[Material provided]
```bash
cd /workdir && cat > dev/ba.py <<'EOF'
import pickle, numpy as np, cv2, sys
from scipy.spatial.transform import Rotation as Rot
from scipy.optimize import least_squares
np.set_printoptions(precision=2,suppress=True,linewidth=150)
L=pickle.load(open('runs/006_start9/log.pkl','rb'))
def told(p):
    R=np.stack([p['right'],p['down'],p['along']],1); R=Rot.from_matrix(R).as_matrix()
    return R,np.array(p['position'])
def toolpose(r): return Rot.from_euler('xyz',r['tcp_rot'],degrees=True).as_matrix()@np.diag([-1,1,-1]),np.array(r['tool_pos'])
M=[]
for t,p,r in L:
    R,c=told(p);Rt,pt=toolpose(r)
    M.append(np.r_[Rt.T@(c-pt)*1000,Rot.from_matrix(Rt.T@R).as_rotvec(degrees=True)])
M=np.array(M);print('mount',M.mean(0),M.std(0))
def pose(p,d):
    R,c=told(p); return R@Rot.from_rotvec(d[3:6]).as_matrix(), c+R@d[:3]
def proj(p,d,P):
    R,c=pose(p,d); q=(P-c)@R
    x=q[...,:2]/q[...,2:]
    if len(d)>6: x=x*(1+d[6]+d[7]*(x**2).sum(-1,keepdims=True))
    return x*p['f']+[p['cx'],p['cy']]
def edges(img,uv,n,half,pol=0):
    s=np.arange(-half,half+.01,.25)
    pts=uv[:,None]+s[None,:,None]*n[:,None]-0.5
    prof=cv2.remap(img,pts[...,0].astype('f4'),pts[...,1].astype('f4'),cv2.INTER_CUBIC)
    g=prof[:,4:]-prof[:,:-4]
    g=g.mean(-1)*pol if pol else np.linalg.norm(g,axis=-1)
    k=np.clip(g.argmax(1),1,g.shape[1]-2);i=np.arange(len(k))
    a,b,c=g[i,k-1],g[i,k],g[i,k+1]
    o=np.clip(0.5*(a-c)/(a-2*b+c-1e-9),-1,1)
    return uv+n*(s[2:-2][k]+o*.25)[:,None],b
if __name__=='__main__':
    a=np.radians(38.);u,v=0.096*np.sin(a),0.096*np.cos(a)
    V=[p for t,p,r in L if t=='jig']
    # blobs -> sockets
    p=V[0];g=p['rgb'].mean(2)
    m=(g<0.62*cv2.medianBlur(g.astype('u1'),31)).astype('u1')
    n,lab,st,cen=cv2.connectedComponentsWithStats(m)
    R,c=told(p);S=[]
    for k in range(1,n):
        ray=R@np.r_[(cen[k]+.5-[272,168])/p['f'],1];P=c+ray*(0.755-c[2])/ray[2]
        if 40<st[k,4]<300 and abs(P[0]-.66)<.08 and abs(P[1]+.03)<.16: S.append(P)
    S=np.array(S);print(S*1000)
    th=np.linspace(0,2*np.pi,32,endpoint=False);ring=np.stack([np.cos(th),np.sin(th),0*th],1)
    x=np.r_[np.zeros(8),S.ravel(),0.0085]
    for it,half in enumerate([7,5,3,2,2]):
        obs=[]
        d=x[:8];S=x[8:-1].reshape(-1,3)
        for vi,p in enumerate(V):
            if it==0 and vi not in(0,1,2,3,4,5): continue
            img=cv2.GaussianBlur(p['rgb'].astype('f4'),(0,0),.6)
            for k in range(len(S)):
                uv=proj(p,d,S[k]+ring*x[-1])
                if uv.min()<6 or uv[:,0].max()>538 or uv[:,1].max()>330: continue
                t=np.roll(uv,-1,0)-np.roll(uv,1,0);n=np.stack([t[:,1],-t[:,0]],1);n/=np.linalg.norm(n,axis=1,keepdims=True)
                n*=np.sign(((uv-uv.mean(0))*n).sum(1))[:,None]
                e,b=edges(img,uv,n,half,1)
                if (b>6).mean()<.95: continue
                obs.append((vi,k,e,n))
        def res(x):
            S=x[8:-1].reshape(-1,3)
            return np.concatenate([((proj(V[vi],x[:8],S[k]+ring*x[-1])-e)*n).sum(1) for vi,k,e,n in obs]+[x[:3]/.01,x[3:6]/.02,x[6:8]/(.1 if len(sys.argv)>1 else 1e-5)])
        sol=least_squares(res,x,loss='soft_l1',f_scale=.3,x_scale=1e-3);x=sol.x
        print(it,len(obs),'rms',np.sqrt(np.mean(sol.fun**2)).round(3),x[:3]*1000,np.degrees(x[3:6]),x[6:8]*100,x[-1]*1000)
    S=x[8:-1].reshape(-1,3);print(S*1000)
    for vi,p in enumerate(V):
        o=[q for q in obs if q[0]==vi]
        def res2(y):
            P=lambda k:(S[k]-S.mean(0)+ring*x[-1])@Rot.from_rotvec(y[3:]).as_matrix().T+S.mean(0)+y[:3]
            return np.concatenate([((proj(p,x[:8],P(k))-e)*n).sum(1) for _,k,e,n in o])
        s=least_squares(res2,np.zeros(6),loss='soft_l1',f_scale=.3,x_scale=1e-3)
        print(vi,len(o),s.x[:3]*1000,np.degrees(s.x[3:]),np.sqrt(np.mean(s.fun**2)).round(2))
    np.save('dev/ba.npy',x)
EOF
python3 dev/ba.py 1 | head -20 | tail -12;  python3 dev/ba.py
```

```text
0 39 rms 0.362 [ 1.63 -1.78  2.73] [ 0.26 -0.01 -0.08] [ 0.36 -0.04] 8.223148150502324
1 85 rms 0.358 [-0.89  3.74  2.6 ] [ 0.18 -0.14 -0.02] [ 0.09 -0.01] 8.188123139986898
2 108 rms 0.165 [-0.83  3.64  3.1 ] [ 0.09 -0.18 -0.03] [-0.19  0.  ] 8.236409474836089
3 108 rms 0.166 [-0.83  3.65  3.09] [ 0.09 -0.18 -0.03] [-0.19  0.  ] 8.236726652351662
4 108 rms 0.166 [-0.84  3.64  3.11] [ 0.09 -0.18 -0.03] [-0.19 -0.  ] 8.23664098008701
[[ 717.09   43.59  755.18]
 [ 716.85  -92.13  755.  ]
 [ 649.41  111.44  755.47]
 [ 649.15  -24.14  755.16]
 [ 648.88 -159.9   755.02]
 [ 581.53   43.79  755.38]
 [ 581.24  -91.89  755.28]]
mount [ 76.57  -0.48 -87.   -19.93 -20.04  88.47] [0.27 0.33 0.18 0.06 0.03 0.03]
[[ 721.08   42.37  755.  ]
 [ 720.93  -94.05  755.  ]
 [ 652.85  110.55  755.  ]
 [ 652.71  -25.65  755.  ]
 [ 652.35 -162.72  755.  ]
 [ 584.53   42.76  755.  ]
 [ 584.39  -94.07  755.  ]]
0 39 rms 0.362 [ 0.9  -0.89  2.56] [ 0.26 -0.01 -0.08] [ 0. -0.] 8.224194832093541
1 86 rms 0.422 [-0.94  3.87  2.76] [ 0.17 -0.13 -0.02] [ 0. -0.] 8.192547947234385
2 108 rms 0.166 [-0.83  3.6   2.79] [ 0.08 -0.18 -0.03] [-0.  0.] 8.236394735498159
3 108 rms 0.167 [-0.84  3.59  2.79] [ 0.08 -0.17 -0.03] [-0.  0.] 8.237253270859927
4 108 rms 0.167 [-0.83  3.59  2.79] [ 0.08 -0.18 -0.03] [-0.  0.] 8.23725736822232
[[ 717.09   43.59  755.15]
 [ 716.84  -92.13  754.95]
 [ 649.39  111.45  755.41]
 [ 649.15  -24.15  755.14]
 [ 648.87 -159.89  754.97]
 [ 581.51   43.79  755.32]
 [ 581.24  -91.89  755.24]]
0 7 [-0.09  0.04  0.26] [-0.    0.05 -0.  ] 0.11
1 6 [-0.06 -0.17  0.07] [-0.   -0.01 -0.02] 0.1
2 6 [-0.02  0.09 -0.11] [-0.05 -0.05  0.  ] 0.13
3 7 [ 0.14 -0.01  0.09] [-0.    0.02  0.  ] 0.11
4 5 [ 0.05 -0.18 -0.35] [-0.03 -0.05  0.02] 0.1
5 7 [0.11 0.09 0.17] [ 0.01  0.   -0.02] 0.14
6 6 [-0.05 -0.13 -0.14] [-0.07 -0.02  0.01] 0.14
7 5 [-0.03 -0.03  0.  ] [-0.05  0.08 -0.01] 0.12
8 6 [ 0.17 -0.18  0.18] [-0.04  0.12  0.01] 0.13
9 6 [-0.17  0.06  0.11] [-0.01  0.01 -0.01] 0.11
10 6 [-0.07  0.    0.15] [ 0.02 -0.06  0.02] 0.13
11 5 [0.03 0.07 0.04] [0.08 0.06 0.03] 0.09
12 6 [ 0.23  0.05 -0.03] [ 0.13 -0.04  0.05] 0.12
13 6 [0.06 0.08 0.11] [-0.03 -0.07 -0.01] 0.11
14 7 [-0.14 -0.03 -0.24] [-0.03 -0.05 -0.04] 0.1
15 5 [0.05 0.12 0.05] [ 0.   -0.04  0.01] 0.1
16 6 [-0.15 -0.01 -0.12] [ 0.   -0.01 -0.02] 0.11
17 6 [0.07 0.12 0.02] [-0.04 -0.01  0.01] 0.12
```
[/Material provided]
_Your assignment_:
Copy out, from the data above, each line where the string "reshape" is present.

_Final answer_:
        d=x[:8];S=x[8:-1].reshape(-1,3)
            S=x[8:-1].reshape(-1,3)
    S=x[8:-1].reshape(-1,3);print(S*1000)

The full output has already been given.